• TRANSPARENCE_Profondeur

    Par Bianchi Elia, Panarese Remo, Tajana Marvin, 04/12/19

    "La profondeur naît de l’interaction du plateau horizontal et de la succession de plans verticaux [...].", CODEX - PLANES, ALICE


    Image Fri Dec 06 2019 18:42:37 GMT+0100 (Europe de l’Ouest)


    La profondeur est illustré dans notre structure par une superposition de plans de transparence phénoménale, mais également par une succession de portiques inversés de la structure qui peuvent être vu comme des plans verticaux.



  • TRANSPARENCE_Post-REVIEW

    Par Bianchi Elia, 04/12/19

    Lors de la REVIEW de la phase PLANES, plusieurs critiques ont été faites sur notre projet TRANSPARENCE.

    Premièrement, la création d’une structure échelle 1 : 1 qui ne comporte qu’un « fragment » de la structure n’est pas forcément un choix pertinent étant donné que notre maquette est à l’échelle 2 : 3 : il aurait peut-être mieux fallu mettre la maquette sur le terrain. Cette critique a été faite, car le phénomène de transparence phénoménale ne se voit pas vraiment sur la structure réelle vu qu’il y a qu’un seul plan, contrairement à la maquette où nous pouvons voir une succession de plans, et par conséquent observer l’effet de la transparence phénoménale. Cependant, pour placer la maquette sur le terrain du Rolex, il aurait fallu tenir compte de la pente du terrain, car la maquette a été réalisée en tenant compte d’un terrain plat.

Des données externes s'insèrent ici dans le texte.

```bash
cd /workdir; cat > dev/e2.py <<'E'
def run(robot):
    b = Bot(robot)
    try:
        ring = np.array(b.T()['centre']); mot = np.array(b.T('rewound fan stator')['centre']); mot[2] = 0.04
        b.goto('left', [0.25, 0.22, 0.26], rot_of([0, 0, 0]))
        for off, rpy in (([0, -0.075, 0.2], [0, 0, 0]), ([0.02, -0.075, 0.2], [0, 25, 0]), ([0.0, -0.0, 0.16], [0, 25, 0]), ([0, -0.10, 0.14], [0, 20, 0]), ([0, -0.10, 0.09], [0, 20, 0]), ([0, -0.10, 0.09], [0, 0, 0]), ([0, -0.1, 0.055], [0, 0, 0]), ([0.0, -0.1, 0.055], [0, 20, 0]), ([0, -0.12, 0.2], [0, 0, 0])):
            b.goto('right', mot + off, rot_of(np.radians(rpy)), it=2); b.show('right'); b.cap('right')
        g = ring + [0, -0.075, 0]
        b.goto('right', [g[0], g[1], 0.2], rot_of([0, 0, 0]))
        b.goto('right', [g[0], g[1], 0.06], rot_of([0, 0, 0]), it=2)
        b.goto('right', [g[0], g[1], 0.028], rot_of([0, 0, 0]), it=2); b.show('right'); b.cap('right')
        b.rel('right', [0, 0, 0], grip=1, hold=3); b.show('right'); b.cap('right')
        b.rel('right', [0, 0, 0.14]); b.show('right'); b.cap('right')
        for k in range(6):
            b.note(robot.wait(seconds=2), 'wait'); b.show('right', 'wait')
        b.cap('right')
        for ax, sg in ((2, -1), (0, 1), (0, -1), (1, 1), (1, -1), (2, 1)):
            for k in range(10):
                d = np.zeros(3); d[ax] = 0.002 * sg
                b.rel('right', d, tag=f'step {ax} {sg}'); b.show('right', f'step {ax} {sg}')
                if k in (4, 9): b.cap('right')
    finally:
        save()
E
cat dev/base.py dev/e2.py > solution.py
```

    Ensuite, le jury nous a fait remarquer qu’il y a un problème de dimensionnement dans notre projet, car il faut que l’observateur se baisse pour observer à travers la structure. Il aurait probablement fallu agrandir les hauteurs lors du passage de la maquette à la structure réelle.

    D’autre part, les arcs présents au sein de la structure ne sont en fait que « décoratif », car il ne participe pas au soutien structurel de notre construction. Il aurait mieux fallu qu’ils fassent partie de la structure : peut-être en faisant qu’ils se touchent, ou bien que la barre inférieure d’un arc soit aussi la barre supérieure de l’arc symétrique, de même pour l’inverse, comme exploré dans la projection de Monge du projet. Cette modification permet de lier ensemble les deux arcs, et ainsi que les transparences phénoménale et littérale se touchent (de lier les deux transparences), mais aussi de limiter le « vide » qui se révèle être de la transparence littérale entre les arcs.

    La longueur de la structure pour observer la transparence phénoménale a également été remise en question. Est-ce que la partie représentée dans notre maquette (7 éléments) constitue l’ensemble de la structure, ou bien il constitue un « module » qui peut être répété de nombreuses fois ? La structure a été conçue pour n’avoir que 7 éléments. Cependant, suite à cette remarque, il semble mieux qu’il y ait un nombre plus important d’éléments dans la structure afin de mieux pouvoir observer la transparence phénoménale qui se manifeste par une superposition de plan, et va également permettre de jouer avec la profondeur créé par une continuité de plans verticaux.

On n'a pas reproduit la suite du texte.